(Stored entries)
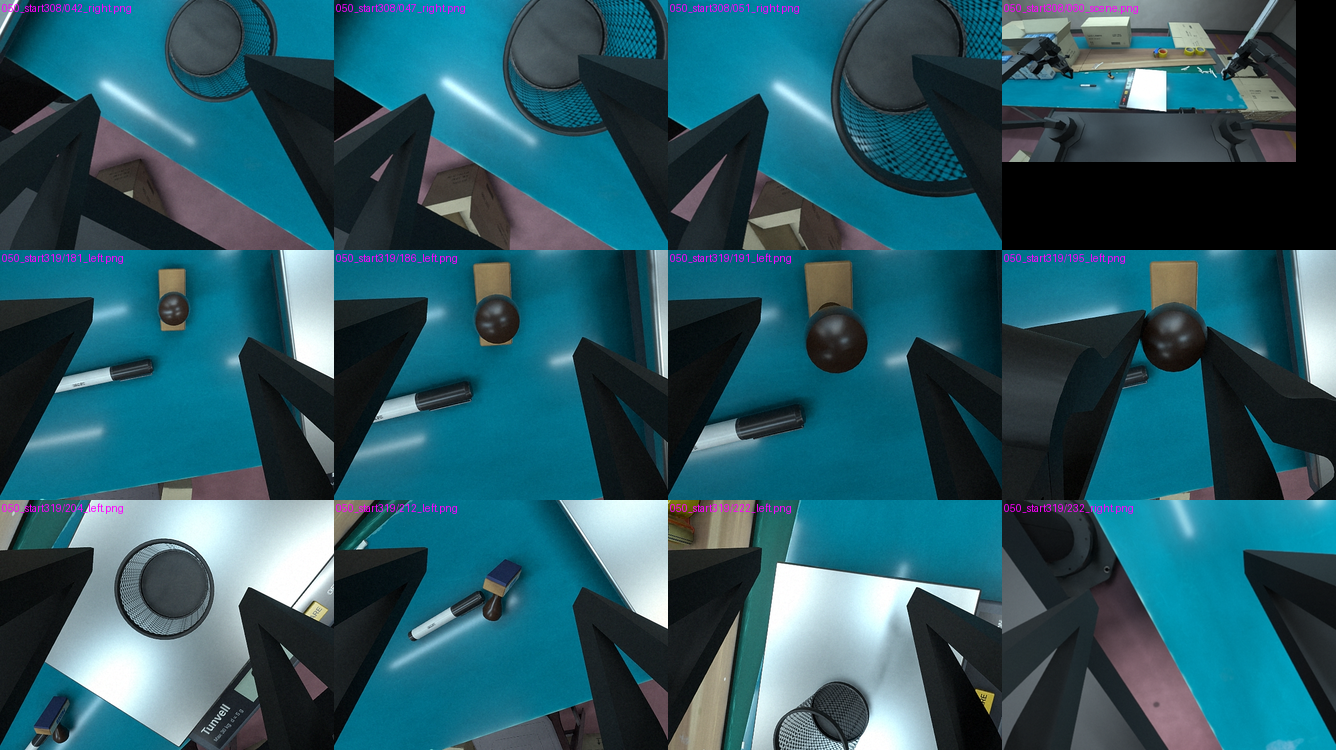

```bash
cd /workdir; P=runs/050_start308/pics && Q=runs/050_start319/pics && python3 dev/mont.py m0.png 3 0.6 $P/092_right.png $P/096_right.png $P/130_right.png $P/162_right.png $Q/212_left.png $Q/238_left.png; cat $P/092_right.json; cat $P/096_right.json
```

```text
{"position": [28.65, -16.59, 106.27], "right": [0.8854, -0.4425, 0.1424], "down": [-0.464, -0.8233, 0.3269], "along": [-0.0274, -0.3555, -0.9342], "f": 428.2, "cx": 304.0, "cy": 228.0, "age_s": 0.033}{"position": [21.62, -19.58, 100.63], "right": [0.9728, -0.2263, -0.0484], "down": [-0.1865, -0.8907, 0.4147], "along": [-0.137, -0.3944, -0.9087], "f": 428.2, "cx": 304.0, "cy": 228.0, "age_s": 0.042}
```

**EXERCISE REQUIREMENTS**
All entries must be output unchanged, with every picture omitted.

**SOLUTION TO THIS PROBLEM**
```bash
cd /workdir; P=runs/050_start308/pics && Q=runs/050_start319/pics && python3 dev/mont.py m0.png 3 0.6 $P/092_right.png $P/096_right.png $P/130_right.png $P/162_right.png $Q/212_left.png $Q/238_left.png; cat $P/092_right.json; cat $P/096_right.json
```

```text
{"position": [28.65, -16.59, 106.27], "right": [0.8854, -0.4425, 0.1424], "down": [-0.464, -0.8233, 0.3269], "along": [-0.0274, -0.3555, -0.9342], "f": 428.2, "cx": 304.0, "cy": 228.0, "age_s": 0.033}{"position": [21.62, -19.58, 100.63], "right": [0.9728, -0.2263, -0.0484], "down": [-0.1865, -0.8907, 0.4147], "along": [-0.137, -0.3944, -0.9087], "f": 428.2, "cx": 304.0, "cy": 228.0, "age_s": 0.042}
```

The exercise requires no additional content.